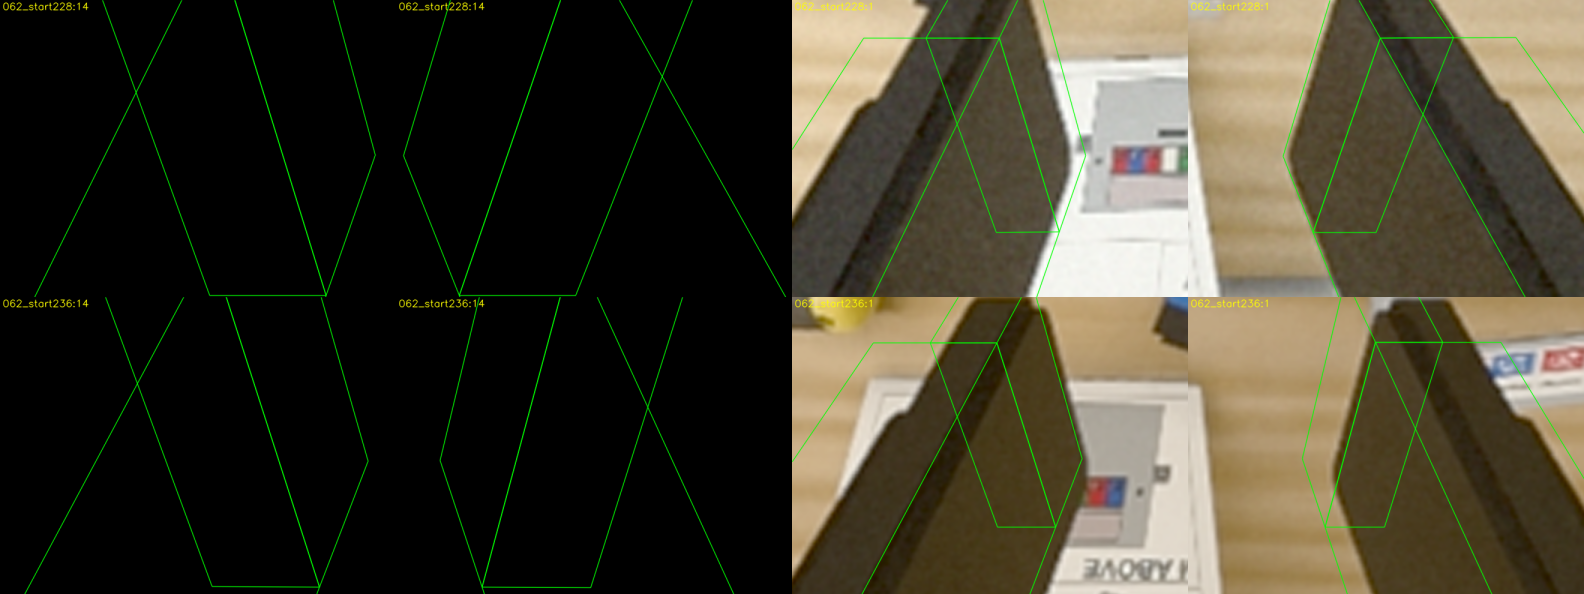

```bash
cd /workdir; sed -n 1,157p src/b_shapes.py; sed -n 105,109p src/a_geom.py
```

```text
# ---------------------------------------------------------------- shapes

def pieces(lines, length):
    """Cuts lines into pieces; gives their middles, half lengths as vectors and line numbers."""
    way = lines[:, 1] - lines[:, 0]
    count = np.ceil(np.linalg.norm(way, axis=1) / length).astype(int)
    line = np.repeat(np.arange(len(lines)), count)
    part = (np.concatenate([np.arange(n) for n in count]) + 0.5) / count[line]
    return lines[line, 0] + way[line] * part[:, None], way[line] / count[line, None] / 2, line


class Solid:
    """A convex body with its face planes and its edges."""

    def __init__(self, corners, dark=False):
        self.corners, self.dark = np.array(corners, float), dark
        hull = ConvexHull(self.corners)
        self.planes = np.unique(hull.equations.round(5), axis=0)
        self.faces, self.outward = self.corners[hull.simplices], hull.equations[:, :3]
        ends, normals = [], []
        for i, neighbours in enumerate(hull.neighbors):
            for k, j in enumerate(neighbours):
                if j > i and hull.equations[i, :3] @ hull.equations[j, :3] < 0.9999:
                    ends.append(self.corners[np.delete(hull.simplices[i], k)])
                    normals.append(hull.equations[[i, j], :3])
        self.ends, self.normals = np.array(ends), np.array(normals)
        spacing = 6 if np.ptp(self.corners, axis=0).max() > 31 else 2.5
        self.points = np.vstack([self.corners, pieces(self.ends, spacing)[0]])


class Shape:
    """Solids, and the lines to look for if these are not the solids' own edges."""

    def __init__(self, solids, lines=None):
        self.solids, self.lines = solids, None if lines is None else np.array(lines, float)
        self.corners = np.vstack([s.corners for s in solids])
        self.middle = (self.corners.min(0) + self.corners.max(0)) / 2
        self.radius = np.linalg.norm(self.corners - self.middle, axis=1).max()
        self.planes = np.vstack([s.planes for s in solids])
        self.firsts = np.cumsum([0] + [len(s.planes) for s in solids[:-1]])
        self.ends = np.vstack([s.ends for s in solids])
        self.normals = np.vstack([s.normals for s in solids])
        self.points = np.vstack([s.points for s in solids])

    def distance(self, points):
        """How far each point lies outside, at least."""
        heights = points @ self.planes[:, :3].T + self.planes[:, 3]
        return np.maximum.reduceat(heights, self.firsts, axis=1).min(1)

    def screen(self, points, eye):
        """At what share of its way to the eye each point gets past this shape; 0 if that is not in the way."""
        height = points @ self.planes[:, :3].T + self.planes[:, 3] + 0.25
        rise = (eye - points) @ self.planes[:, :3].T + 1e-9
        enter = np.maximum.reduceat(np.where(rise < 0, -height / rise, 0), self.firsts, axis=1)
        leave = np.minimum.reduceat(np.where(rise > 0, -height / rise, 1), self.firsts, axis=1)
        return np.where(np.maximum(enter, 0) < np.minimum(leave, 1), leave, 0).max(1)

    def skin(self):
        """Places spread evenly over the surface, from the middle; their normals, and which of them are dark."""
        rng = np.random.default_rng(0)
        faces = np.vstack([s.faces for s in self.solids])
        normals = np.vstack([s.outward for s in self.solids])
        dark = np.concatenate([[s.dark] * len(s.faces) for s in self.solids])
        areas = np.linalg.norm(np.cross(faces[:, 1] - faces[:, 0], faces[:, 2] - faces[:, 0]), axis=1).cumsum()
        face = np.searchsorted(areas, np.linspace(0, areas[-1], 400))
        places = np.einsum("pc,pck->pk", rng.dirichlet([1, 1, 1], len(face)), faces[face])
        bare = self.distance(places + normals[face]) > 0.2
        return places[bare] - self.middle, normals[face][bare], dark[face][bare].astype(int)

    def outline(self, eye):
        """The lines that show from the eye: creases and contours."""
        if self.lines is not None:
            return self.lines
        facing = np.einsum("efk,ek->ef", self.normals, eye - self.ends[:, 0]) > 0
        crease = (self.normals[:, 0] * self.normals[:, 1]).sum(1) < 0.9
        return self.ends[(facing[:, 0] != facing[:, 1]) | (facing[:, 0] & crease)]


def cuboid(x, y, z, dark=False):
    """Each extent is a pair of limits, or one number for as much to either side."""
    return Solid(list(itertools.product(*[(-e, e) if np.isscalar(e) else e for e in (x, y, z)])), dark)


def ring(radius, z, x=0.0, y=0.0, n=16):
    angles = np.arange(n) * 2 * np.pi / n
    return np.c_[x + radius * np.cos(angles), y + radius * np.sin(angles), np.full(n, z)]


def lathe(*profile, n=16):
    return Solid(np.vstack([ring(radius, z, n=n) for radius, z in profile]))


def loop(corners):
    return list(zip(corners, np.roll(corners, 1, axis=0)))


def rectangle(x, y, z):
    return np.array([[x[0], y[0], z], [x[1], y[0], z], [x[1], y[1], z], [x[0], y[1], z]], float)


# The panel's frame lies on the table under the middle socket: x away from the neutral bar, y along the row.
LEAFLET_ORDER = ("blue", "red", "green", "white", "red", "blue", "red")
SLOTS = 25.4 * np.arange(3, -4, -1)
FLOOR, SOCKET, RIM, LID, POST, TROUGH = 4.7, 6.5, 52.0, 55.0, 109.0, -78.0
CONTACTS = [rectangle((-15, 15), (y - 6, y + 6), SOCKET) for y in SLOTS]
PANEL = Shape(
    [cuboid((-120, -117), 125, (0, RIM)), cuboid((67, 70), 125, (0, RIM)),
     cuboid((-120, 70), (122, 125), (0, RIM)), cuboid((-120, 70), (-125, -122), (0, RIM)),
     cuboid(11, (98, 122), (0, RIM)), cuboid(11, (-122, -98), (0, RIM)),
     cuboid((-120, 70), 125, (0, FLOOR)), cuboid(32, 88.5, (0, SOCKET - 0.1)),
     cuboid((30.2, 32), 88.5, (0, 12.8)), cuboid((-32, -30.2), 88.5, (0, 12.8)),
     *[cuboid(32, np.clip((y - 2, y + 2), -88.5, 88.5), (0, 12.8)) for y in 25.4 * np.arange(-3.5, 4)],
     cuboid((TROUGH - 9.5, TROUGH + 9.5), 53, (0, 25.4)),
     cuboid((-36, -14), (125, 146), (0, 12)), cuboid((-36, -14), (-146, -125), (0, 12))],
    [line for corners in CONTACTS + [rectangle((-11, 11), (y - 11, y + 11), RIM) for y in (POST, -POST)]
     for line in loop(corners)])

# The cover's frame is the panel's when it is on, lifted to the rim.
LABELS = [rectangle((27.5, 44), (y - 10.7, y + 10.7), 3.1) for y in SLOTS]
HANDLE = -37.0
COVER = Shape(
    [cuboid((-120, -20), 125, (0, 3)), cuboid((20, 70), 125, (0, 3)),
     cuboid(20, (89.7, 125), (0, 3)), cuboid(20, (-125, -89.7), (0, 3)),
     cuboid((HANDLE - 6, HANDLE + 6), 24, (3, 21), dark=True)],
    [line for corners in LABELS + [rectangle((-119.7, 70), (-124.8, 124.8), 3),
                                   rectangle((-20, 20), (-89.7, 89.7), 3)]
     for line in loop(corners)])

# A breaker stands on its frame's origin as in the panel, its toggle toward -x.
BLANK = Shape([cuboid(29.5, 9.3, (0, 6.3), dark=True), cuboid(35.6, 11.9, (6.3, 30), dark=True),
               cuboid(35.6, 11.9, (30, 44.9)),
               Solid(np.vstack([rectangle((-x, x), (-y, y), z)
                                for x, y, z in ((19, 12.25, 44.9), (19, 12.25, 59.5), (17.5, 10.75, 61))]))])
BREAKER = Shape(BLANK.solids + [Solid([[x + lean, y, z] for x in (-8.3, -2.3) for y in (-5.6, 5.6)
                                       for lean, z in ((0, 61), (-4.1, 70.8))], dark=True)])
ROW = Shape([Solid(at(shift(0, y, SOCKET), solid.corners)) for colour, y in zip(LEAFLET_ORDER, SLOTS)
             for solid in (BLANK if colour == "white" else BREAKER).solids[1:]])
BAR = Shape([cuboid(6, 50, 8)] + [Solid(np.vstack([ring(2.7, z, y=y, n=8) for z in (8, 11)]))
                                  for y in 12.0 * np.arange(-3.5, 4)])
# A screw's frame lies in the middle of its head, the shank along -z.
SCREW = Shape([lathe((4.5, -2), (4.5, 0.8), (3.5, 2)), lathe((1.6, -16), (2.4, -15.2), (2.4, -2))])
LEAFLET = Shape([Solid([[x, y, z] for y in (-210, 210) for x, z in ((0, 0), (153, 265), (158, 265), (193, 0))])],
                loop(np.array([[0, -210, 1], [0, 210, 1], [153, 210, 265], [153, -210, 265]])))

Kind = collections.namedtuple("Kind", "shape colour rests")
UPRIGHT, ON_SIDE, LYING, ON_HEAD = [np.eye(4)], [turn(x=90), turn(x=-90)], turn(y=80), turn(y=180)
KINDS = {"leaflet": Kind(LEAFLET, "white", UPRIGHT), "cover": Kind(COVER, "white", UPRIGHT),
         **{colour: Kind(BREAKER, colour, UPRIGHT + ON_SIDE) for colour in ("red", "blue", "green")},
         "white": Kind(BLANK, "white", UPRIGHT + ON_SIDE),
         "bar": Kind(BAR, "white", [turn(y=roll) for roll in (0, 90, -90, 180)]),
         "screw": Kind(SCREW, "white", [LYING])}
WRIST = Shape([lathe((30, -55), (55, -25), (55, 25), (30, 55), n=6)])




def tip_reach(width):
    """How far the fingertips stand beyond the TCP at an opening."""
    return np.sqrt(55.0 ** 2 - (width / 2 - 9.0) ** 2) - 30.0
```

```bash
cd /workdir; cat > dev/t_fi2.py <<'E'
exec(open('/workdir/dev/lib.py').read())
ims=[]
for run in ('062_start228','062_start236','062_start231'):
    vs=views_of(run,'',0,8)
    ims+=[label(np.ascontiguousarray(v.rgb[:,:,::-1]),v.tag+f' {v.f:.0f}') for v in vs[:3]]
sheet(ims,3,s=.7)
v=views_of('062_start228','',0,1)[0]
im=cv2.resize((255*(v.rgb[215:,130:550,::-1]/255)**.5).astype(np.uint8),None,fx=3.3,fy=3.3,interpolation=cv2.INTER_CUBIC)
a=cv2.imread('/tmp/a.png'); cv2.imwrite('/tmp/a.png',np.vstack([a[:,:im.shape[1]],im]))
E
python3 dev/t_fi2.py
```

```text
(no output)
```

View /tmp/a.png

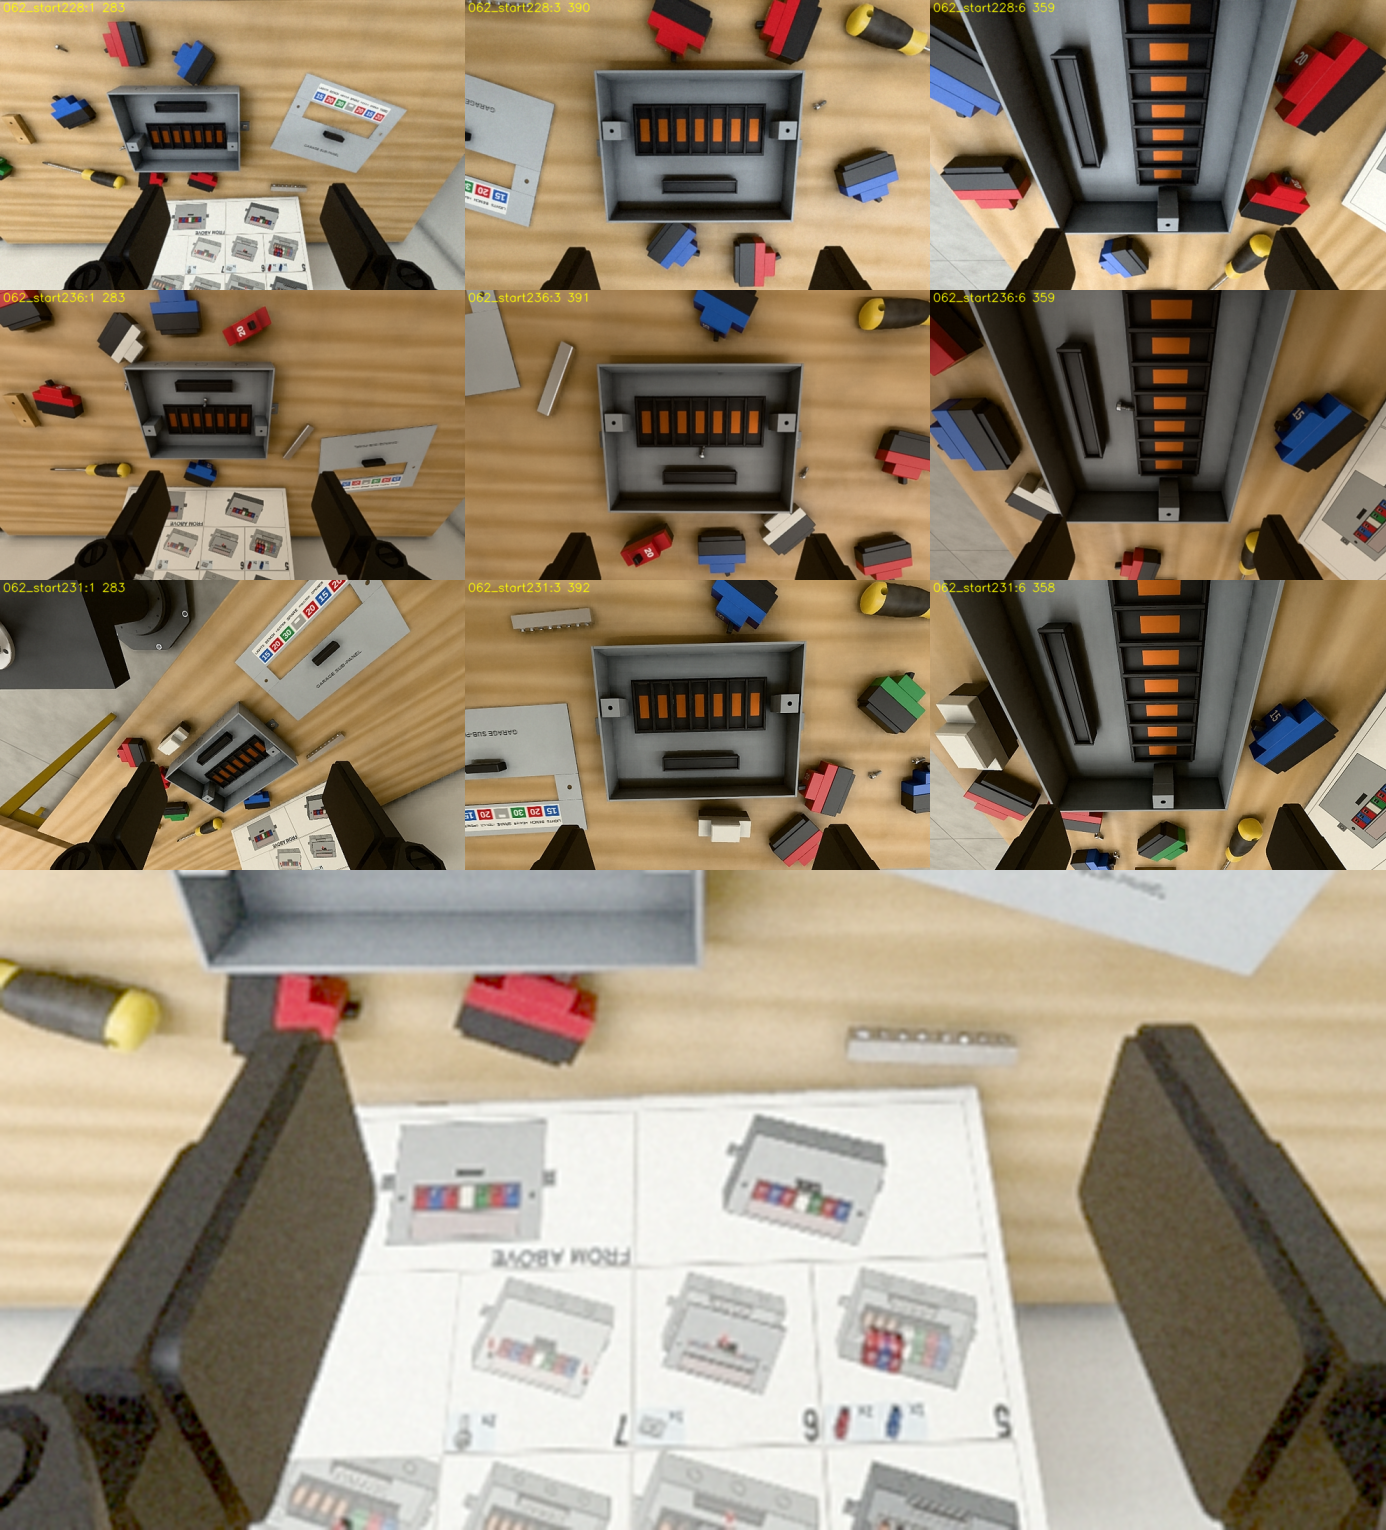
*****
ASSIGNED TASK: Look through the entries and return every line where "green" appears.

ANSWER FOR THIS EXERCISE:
LEAFLET_ORDER = ("blue", "red", "green", "white", "red", "blue", "red")
         **{colour: Kind(BREAKER, colour, UPRIGHT + ON_SIDE) for colour in ("red", "blue", "green")},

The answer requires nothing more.